潘小晚眼波流转,嗔怪地横了他一眼:“好好说话,别吓着人家。”
“嘿,我说的是实话!”
李有才梗着脖子道:“这宅子早前还有我一半呢,才刚合到一块儿多久?”
话虽如此,他的目光已经扫开了,这新宅子的变化,着实让他吃了一惊。
“滚一边儿去吧,我和夫人自去寻找你家老爷。”李有才挥挥手轰开下人,带着潘小晚就往里走。

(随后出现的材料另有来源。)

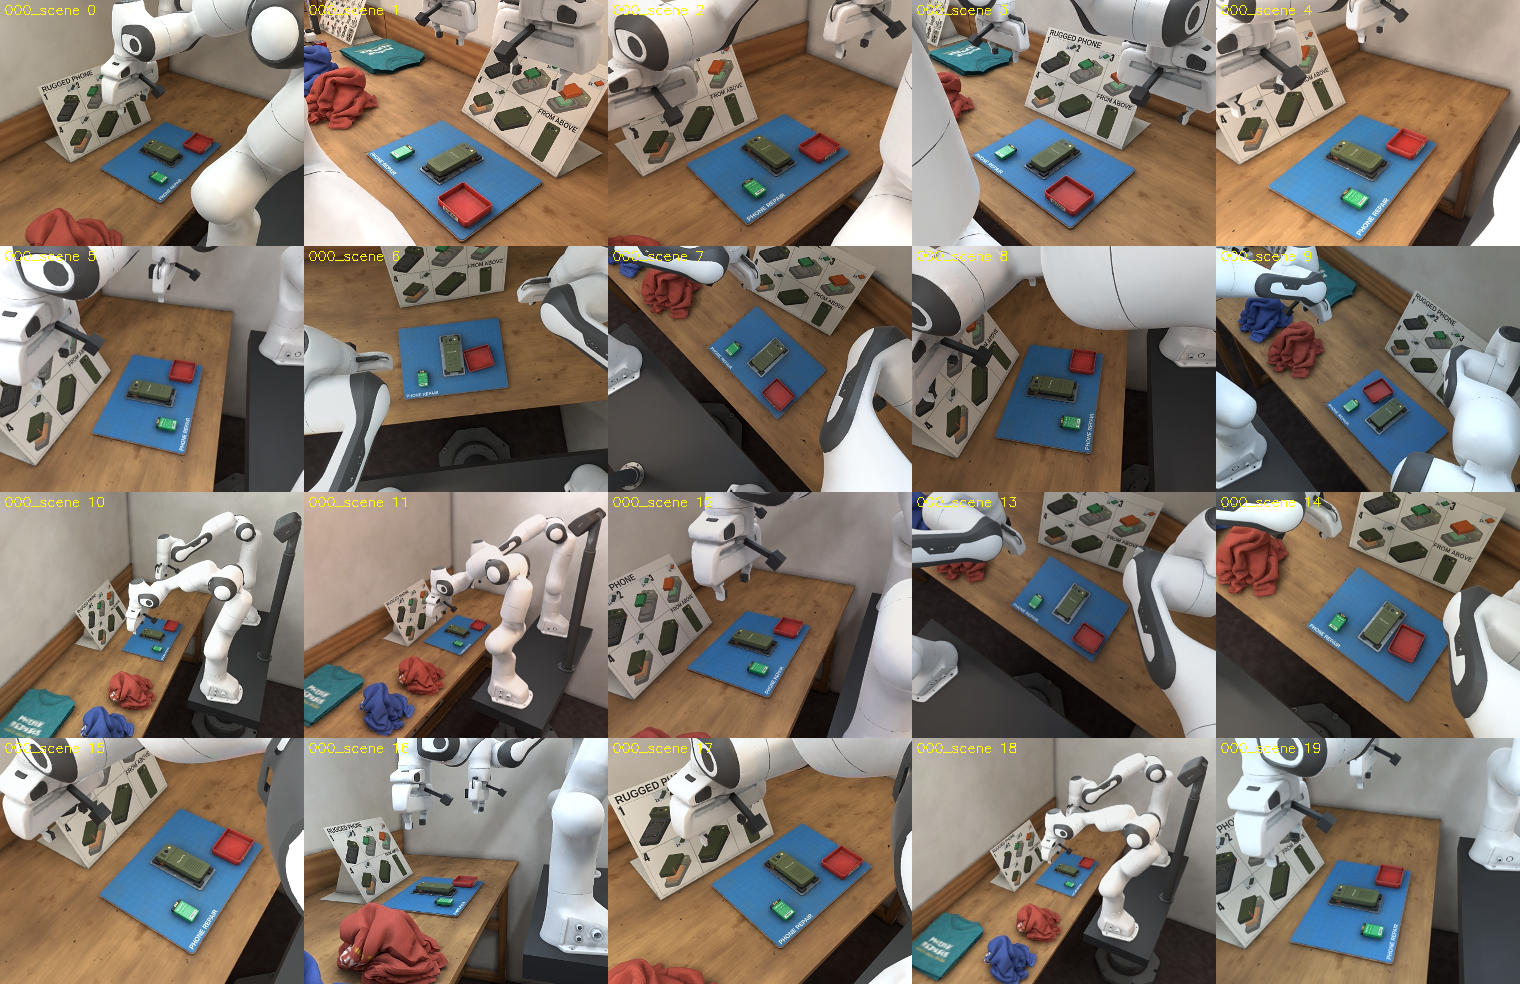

那下人知道李有才是于府的外务执事,职位比自家老爷还高,连忙退到一旁。
夜色虽浓,可院里每隔几步就挂着一盏红灯笼,暖黄的光把景致照得分明。
李有才一边走,一边啧啧称奇。
潘小晚也是满眼惊奇,若不是主宅的轮廓没变,她几乎认不出这地方了。
原来的主体建筑两侧,多了几间雅致的侧房和耳房,青砖黛瓦搭配得规整大气。
房山头那块曾经种满韭菜的菜地,如今铺了平整的青石板,还砌了半人高的青石栏。